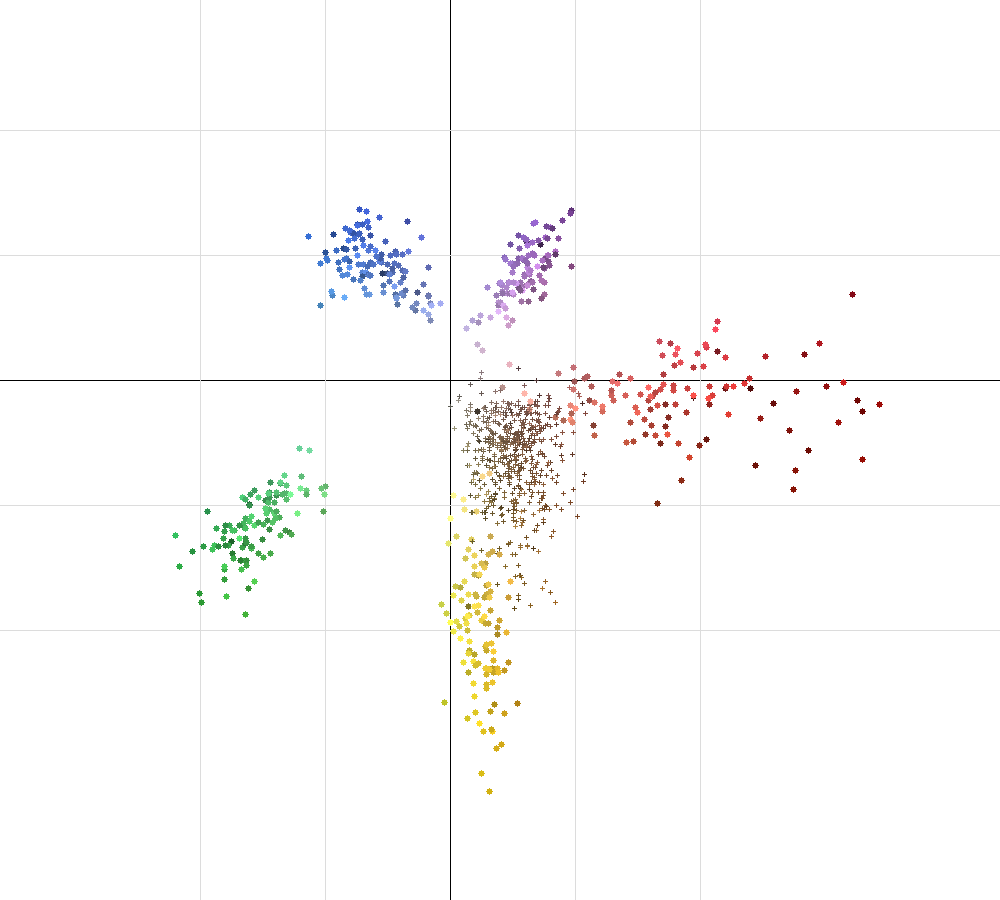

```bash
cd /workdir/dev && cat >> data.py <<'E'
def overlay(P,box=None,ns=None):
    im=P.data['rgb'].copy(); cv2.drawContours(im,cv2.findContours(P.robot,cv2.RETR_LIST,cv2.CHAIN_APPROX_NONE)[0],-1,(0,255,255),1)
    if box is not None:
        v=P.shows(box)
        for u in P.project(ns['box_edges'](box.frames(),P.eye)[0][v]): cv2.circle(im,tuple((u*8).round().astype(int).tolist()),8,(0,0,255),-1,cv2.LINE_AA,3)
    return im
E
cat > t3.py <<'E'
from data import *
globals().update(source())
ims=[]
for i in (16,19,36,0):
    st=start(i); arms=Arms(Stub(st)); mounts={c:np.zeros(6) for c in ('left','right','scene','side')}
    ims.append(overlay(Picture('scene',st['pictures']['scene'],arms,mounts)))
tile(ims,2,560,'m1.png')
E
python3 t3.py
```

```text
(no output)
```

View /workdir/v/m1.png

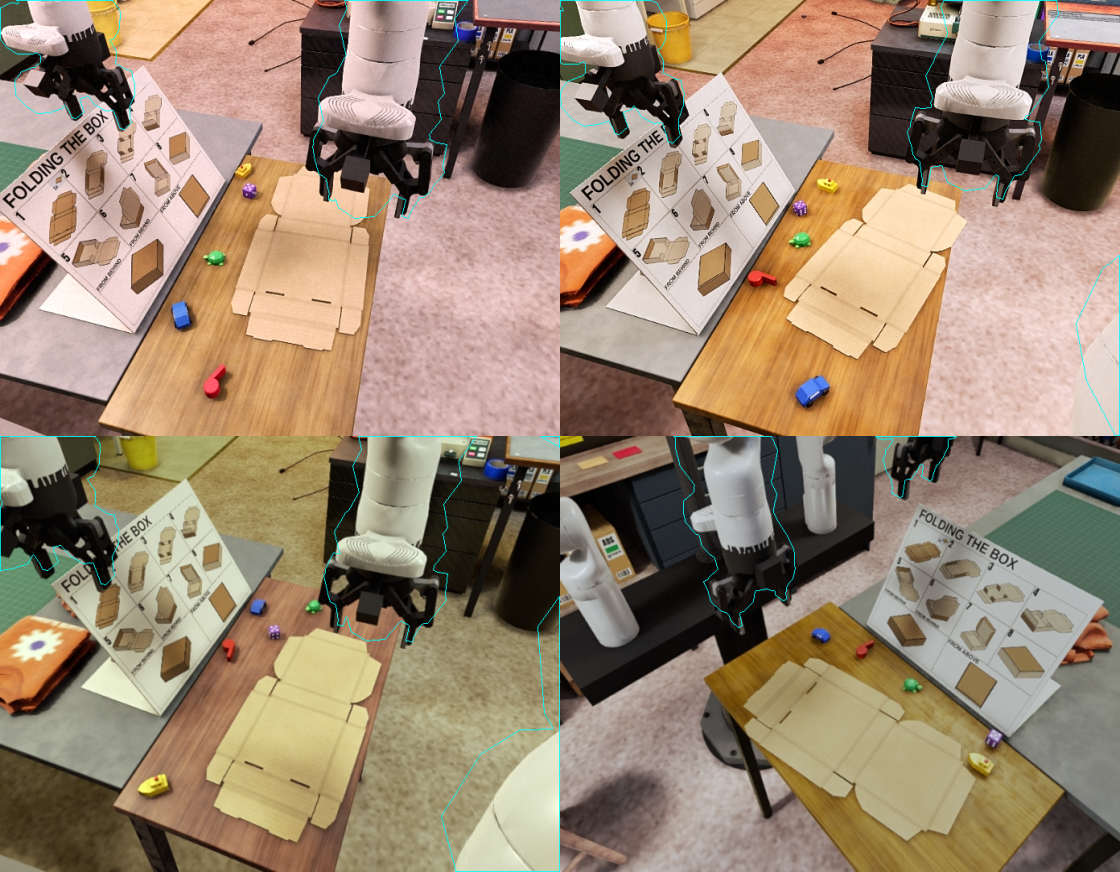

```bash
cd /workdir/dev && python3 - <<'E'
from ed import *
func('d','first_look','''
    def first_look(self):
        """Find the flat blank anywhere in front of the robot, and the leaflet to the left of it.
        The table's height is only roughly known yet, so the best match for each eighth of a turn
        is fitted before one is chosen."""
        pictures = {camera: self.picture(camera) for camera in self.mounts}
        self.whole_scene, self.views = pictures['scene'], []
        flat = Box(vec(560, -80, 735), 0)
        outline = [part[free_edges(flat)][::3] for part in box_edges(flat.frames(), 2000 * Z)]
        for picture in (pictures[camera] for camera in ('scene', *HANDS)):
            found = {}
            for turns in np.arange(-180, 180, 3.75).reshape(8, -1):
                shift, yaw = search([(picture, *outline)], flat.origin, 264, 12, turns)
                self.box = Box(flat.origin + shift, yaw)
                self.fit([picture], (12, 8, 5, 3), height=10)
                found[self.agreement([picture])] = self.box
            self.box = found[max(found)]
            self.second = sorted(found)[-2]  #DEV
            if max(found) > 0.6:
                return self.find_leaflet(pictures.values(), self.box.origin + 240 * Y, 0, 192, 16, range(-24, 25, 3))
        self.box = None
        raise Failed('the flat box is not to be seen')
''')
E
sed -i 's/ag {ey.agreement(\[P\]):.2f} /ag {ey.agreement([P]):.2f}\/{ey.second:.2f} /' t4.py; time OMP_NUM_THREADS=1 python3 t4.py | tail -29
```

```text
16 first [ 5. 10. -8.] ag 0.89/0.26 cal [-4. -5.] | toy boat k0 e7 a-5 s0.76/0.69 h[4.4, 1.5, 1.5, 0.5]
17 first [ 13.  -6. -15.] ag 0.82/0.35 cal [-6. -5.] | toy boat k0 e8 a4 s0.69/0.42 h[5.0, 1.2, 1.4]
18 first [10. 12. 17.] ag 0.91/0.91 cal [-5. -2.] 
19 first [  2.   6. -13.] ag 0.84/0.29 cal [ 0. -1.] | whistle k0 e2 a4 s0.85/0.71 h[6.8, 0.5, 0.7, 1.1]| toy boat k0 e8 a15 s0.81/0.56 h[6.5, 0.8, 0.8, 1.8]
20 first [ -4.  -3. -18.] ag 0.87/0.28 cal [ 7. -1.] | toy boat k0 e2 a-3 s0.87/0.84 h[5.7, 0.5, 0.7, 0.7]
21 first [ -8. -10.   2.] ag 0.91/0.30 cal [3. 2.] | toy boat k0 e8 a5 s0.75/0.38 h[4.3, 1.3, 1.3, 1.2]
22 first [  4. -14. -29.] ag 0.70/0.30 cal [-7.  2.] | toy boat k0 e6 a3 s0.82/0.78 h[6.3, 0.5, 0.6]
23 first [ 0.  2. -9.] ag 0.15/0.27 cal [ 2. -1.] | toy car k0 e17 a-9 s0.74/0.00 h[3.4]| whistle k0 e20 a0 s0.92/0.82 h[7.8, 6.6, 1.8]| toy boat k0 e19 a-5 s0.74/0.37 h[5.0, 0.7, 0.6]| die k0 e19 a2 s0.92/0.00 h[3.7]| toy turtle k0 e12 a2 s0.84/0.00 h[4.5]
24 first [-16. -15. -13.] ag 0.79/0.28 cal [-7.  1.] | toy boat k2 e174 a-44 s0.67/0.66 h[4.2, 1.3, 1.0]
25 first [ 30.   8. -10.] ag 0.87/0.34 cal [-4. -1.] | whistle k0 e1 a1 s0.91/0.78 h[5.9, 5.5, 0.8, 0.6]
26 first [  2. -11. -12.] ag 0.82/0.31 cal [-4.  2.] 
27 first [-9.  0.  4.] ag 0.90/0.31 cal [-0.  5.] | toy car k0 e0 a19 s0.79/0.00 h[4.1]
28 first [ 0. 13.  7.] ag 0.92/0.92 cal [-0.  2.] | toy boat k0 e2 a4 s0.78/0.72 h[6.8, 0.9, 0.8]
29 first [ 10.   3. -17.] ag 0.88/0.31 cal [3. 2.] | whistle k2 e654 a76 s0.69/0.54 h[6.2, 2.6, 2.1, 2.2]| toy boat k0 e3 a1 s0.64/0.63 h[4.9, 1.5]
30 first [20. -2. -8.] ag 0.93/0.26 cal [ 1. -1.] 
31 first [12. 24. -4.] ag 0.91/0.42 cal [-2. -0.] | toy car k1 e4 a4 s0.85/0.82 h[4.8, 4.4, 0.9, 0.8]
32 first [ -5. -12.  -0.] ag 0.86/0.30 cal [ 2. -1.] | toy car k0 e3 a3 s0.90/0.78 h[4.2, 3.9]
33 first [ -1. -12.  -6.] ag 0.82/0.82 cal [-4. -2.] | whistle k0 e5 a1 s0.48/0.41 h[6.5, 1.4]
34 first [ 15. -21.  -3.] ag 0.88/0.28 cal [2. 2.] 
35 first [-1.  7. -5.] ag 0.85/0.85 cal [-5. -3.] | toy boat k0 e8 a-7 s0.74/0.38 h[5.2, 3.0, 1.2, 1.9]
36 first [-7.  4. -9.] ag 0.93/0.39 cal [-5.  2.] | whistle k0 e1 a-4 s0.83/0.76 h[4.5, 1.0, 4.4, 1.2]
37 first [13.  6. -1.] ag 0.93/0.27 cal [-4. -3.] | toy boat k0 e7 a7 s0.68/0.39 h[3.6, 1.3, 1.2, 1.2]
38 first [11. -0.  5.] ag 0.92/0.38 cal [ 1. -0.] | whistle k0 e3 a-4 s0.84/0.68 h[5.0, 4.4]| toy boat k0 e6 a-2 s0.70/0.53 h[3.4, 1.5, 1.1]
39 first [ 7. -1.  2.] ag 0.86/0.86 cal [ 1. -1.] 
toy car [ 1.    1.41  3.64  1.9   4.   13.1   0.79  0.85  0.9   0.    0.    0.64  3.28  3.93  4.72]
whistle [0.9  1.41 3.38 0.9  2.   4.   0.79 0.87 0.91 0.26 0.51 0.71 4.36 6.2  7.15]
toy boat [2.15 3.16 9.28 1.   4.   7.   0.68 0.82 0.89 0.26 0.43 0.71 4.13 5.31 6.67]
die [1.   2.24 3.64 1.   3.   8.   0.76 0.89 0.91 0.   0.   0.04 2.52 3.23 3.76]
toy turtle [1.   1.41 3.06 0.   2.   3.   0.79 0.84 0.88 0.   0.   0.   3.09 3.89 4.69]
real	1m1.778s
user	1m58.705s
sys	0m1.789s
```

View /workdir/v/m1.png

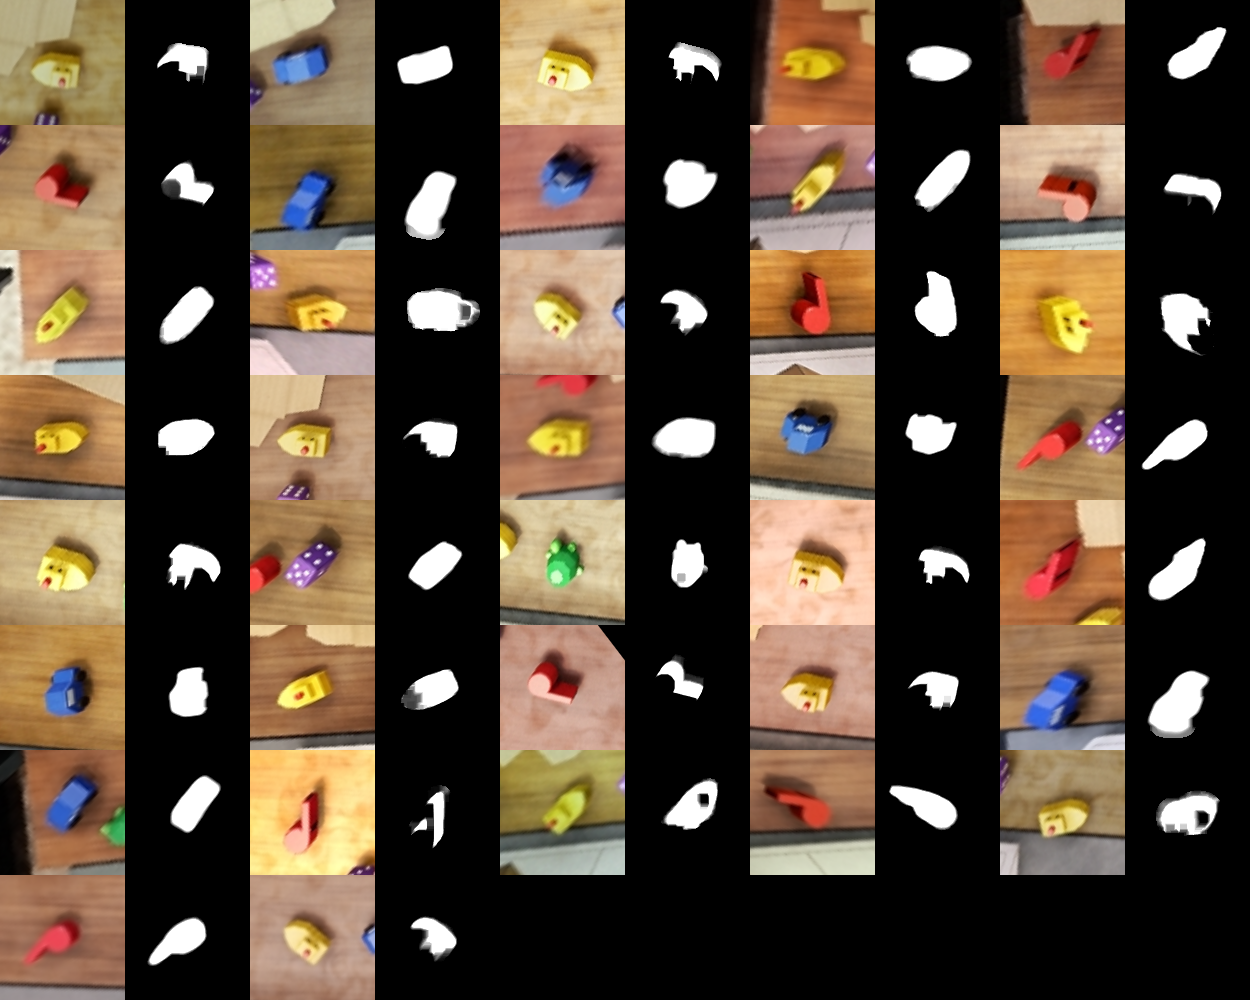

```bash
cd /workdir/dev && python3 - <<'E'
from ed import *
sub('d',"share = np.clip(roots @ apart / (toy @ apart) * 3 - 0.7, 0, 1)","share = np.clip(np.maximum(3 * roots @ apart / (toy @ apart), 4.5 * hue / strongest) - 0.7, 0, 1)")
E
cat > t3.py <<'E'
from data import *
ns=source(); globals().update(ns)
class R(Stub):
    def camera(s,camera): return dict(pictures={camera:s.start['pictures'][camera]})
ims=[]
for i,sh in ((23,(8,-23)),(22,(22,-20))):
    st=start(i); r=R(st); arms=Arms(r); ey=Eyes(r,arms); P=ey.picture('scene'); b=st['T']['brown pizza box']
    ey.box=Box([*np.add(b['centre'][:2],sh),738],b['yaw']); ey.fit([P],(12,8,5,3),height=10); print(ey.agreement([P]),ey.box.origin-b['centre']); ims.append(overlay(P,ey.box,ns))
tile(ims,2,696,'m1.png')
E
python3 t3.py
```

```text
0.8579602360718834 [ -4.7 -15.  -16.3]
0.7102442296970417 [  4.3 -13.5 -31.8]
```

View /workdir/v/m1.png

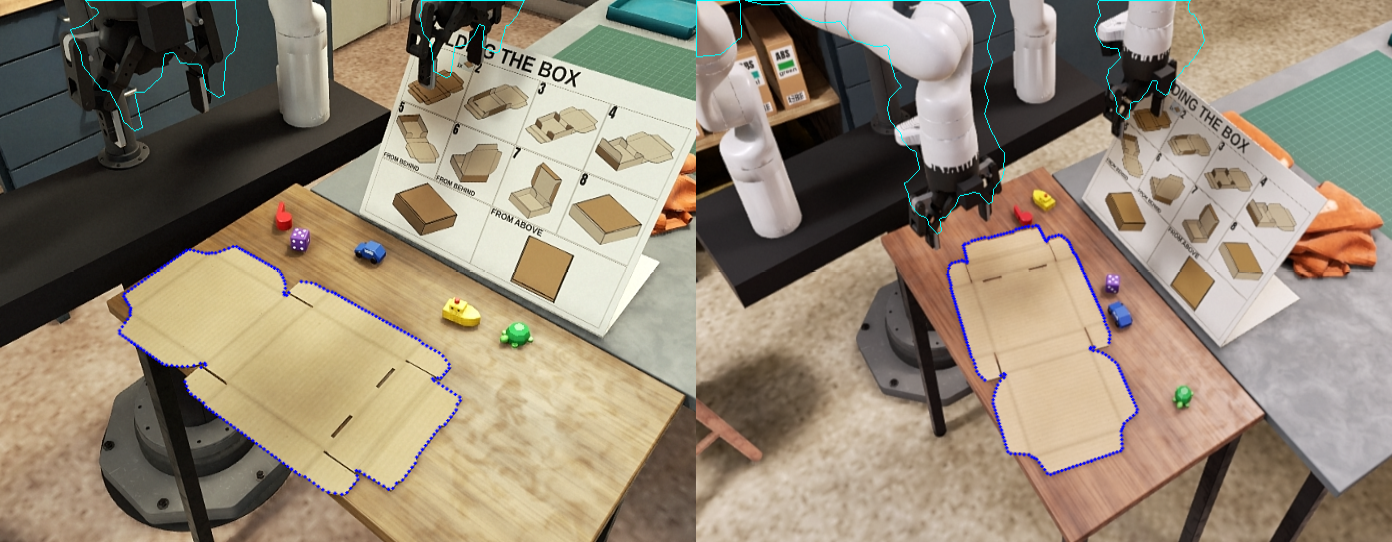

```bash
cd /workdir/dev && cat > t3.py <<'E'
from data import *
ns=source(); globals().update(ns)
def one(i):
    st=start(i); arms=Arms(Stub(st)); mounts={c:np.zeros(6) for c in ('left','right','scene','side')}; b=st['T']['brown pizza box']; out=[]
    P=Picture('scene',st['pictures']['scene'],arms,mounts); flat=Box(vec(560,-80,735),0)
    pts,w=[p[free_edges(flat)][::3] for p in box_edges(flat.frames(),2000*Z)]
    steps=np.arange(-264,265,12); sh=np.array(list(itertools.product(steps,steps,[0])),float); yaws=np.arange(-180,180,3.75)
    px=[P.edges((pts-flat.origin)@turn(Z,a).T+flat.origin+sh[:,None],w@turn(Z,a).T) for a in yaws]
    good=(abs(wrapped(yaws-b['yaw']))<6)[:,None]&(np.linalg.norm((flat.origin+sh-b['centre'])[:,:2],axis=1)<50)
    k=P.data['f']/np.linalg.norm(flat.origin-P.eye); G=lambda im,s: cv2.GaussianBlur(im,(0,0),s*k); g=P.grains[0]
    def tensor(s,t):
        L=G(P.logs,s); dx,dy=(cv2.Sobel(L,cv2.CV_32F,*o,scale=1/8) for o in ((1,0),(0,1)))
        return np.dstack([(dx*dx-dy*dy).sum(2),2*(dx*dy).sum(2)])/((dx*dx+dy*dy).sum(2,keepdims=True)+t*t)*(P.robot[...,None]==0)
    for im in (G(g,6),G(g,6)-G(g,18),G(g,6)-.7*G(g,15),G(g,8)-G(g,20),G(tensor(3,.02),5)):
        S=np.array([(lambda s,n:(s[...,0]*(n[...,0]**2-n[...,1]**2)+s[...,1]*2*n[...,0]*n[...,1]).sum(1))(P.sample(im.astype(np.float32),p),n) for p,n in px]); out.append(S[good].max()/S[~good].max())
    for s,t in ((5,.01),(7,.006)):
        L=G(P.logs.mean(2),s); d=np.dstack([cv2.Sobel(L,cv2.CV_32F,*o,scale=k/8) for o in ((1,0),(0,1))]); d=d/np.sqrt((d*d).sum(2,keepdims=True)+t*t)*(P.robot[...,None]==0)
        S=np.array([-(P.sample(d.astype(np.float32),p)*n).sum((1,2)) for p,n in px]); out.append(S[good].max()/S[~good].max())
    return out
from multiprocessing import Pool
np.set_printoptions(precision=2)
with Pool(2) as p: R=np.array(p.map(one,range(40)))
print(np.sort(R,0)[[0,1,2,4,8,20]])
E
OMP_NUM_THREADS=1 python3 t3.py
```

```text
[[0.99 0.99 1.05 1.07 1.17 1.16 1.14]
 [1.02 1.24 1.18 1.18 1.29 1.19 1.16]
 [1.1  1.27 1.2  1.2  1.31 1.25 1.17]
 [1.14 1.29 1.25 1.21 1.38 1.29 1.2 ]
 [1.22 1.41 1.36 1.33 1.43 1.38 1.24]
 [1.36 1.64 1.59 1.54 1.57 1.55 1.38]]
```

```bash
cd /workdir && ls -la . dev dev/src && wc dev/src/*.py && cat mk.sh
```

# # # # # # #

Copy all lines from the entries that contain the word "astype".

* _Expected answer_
        for u in P.project(ns['box_edges'](box.frames(),P.eye)[0][v]): cv2.circle(im,tuple((u*8).round().astype(int).tolist()),8,(0,0,255),-1,cv2.LINE_AA,3)
        S=np.array([(lambda s,n:(s[...,0]*(n[...,0]**2-n[...,1]**2)+s[...,1]*2*n[...,0]*n[...,1]).sum(1))(P.sample(im.astype(np.float32),p),n) for p,n in px]); out.append(S[good].max()/S[~good].max())
        S=np.array([-(P.sample(d.astype(np.float32),p)*n).sum((1,2)) for p,n in px]); out.append(S[good].max()/S[~good].max())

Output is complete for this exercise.